Starting point is 00:04:42 And that's actually keeping the bull somewhat a check. You've got a bull bear ratio that's about 2.2 to 1. Now that doesn't really mean anything. Let me paint the picture this way. It's about in the middle. So it's not overly hot and it's not overly cold somewhere right in the middle. So porridge is just right. Markets tend to like porridge is just right.
Starting point is 00:05:00 So that's where we have it. The question in there today I liked, I'll admit that I'm a human being and I suppose there's some ago there, but it was a mention of me on a video that I did on Bloomberg, but that isn't the reason I like the question. It's because it was thoughtful around us divulging our trade secrets or our IP on the mass media to everybody to know. Are we worried that's going to mean less people need to work with us? if they can just watch TV and get the information.

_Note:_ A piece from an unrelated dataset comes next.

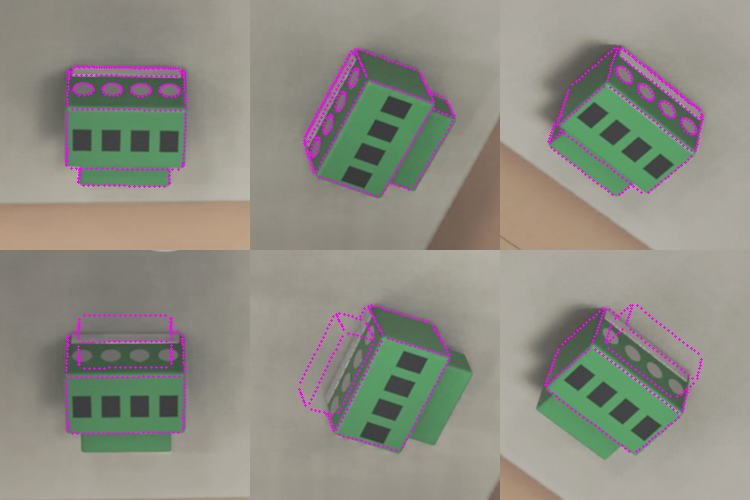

Starting point is 00:05:26 I appreciate the question framing. The reality is the value proposition of TBG really is about the client relationship. I know that can sound cliche, but I don't mean it to. It's the truth. That's what the value is. Of course, the dividend growth portfolio is a component of that, and we obsess over it, and we love it, and we're passionate about it, and we think it drives investment results that basically achieve almost all of our client's goals.

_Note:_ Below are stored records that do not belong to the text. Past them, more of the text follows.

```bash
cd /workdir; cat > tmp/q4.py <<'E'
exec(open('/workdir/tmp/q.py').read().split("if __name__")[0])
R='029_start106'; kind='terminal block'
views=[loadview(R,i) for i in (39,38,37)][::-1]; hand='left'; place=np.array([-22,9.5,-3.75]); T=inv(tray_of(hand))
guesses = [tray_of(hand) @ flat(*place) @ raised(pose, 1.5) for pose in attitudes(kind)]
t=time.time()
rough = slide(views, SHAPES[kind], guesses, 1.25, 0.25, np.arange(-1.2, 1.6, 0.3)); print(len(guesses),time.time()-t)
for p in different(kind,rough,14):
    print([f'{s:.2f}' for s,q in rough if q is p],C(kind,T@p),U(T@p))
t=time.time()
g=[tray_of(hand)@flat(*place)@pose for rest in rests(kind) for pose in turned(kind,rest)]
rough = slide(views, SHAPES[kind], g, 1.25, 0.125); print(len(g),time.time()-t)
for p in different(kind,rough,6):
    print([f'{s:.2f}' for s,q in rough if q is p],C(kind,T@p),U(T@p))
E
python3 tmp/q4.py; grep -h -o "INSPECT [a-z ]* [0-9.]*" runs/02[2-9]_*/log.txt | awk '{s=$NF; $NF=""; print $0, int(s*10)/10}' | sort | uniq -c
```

Starting point is 00:05:49 That's powerful for us. But at the end, I don't necessarily, mind if there's some stocks that we say on TV that we're passionate about. I don't even necessarily think it matters if we share the holdings because they're not going to know how we change the holdings and we changed one today and we changed one two days ago. I suppose sharing a recipe that is evolving can divulge a restaurant or a chef's trade secrets, but I just don't know if people at home can replicate the cooking the same way. So I don't know if that analogy rings with you or not. But my point is the value proposition is broader, number one, number two, we're on
Starting point is 00:06:23 going, so us sharing some things along the way shouldn't make too big of a difference. But more than that, I'd like to be able to speak our mind on TV and written formats, and whether it resonates with some people or it doesn't is not in my control, but we're passionate about certain topics. We like to speak about them. Do we get clients? Because we're passionate about certain topics that resonate with people, of course. But that's not the motivation and the reason as to why we're doing those things. So I hope that clears up the question and the thought around it for anybody else. If you have questions, just reach out to me and I will answer them. The three things real quick before I head out in the economic calendar were retail sales were in line.

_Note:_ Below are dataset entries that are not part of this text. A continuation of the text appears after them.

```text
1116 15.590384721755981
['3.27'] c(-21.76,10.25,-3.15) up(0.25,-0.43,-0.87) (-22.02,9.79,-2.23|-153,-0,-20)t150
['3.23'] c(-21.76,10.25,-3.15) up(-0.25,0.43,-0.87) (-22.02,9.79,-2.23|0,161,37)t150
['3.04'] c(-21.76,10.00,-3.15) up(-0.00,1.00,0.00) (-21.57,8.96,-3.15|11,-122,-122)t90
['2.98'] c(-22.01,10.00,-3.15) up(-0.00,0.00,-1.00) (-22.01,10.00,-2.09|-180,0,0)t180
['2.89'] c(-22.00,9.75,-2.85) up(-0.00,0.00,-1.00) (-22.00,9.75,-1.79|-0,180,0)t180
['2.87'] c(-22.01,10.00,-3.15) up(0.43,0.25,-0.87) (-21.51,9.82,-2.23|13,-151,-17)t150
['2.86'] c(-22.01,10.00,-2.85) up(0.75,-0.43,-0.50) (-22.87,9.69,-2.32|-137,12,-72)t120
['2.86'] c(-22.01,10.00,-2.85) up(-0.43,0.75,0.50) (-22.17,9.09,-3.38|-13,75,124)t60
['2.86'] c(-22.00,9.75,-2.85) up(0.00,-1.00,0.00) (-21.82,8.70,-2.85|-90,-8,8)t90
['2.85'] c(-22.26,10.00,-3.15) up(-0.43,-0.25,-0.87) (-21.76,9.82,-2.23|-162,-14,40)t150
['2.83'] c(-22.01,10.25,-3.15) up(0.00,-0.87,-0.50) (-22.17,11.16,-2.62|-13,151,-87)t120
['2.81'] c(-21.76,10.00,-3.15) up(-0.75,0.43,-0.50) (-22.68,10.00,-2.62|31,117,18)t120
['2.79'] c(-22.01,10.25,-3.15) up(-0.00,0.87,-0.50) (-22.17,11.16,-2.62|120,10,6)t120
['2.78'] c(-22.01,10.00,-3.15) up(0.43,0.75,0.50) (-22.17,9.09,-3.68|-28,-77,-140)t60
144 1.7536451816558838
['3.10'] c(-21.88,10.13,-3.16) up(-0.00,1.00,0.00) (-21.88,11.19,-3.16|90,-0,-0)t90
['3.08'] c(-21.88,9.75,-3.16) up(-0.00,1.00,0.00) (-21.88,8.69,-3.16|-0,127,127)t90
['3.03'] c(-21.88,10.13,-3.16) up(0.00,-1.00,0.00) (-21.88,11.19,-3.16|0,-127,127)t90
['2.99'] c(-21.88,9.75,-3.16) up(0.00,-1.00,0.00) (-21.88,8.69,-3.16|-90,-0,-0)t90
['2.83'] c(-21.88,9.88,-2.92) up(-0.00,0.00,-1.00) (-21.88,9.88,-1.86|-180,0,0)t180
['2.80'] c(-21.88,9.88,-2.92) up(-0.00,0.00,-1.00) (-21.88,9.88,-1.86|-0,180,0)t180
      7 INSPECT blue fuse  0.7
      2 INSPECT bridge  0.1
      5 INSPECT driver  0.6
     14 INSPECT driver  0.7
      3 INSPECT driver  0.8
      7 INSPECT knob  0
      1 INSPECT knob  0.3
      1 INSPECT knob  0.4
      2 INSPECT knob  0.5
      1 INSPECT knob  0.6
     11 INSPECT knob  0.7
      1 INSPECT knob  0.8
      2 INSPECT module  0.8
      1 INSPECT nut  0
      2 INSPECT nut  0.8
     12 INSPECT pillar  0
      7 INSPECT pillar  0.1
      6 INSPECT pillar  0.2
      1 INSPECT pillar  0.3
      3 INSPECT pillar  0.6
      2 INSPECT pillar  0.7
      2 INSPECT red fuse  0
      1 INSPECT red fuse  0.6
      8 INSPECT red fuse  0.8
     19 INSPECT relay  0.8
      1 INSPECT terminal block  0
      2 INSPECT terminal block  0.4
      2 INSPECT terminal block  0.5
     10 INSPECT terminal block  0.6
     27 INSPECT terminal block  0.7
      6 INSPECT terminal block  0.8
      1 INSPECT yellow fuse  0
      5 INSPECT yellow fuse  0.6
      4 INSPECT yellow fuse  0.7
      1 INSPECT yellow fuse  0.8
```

Starting point is 00:07:01 Initial jobless claims were actually a little higher, but I'm going to call them in line. And then you had import prices that were higher for April, but technically export prices were even higher than that. So I'm going to chalk that up to somewhat positive. So we're charging a little bit more on what we're shipping out and paying a little less for what we're bringing in. That's my summary on those three things. With that, I'll let you go for this evening. If I don't speak to you, have a great weekend. Thank you.